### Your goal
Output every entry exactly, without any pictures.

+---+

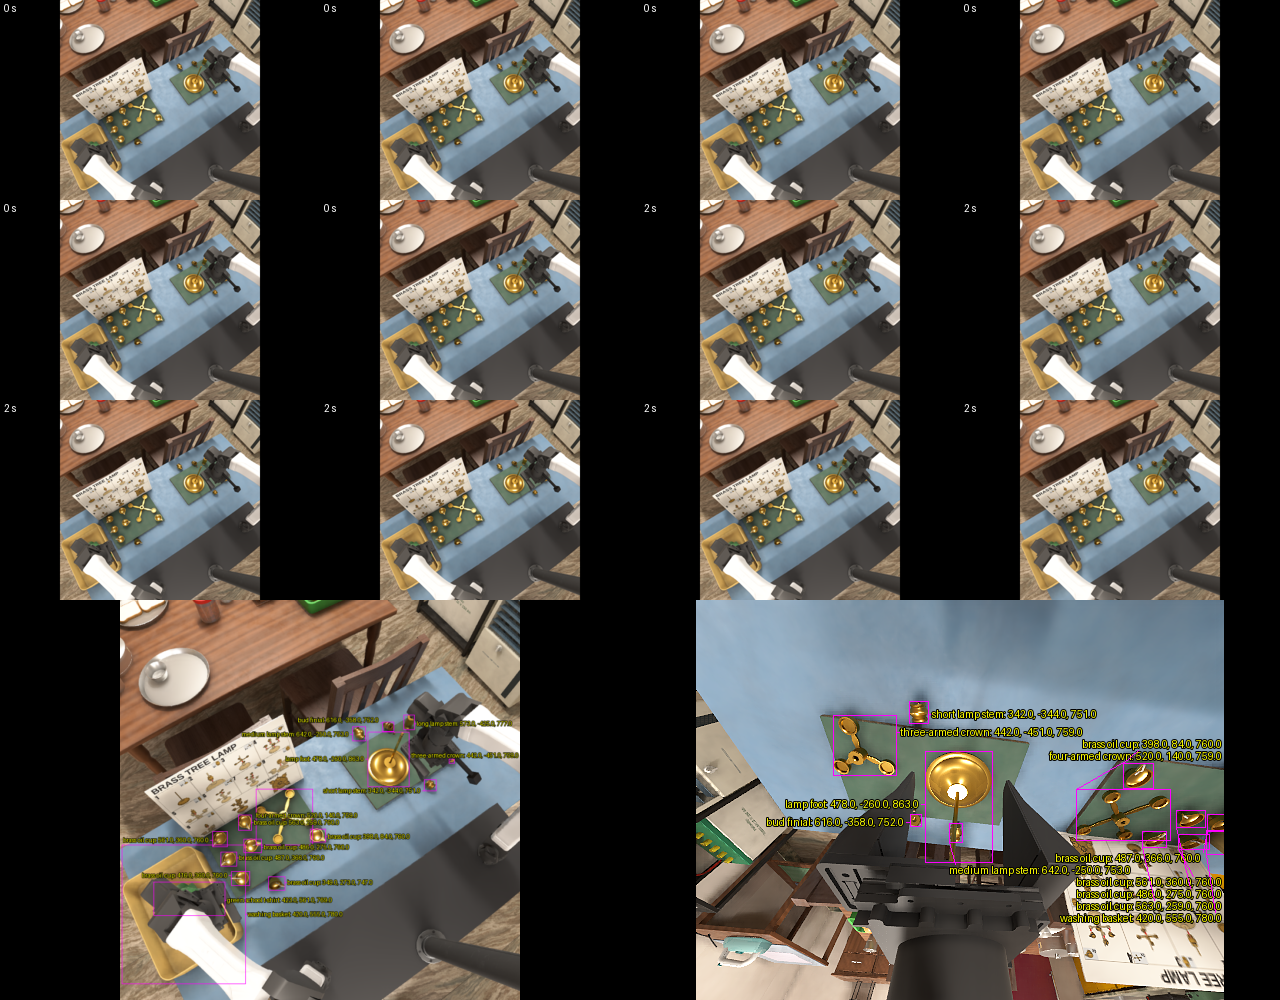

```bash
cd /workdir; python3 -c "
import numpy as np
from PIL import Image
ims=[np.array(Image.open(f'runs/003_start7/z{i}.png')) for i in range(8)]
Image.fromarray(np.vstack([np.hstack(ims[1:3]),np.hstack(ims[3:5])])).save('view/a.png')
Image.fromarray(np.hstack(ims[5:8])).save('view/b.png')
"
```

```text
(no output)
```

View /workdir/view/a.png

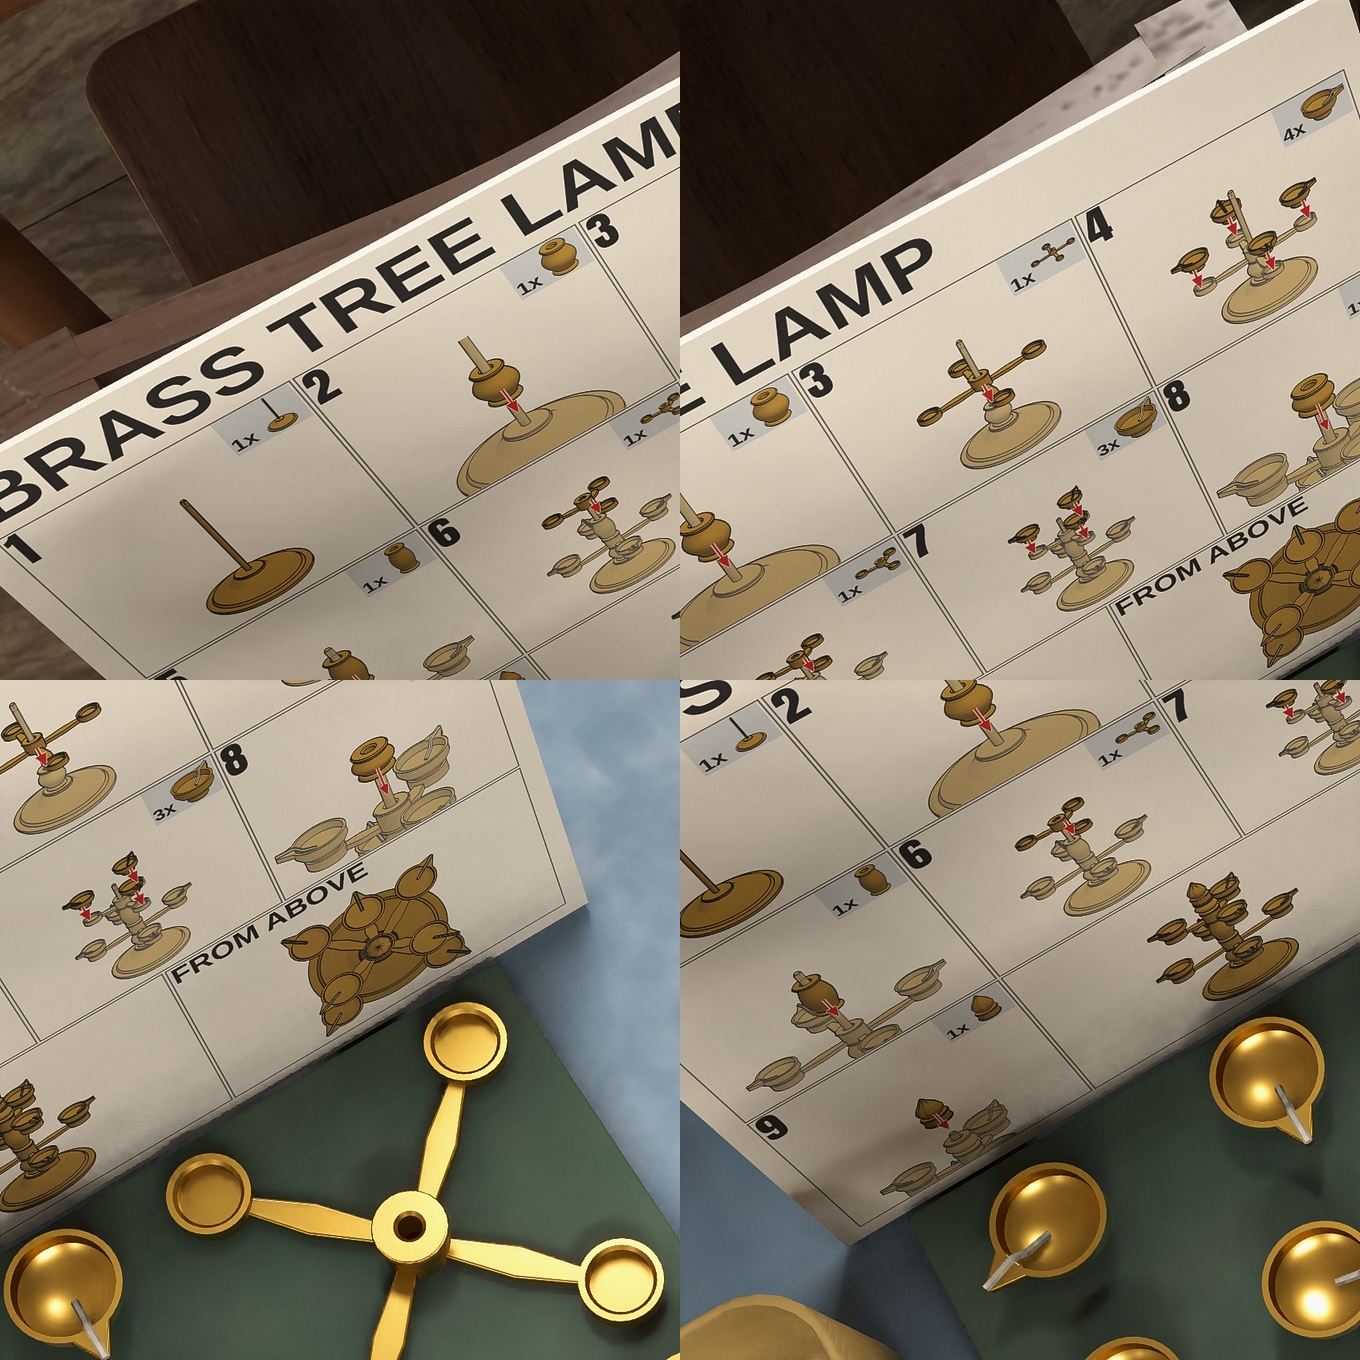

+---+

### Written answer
```bash
cd /workdir; python3 -c "
import numpy as np
from PIL import Image
ims=[np.array(Image.open(f'runs/003_start7/z{i}.png')) for i in range(8)]
Image.fromarray(np.vstack([np.hstack(ims[1:3]),np.hstack(ims[3:5])])).save('view/a.png')
Image.fromarray(np.hstack(ims[5:8])).save('view/b.png')
"
```

```text
(no output)
```

View /workdir/view/a.png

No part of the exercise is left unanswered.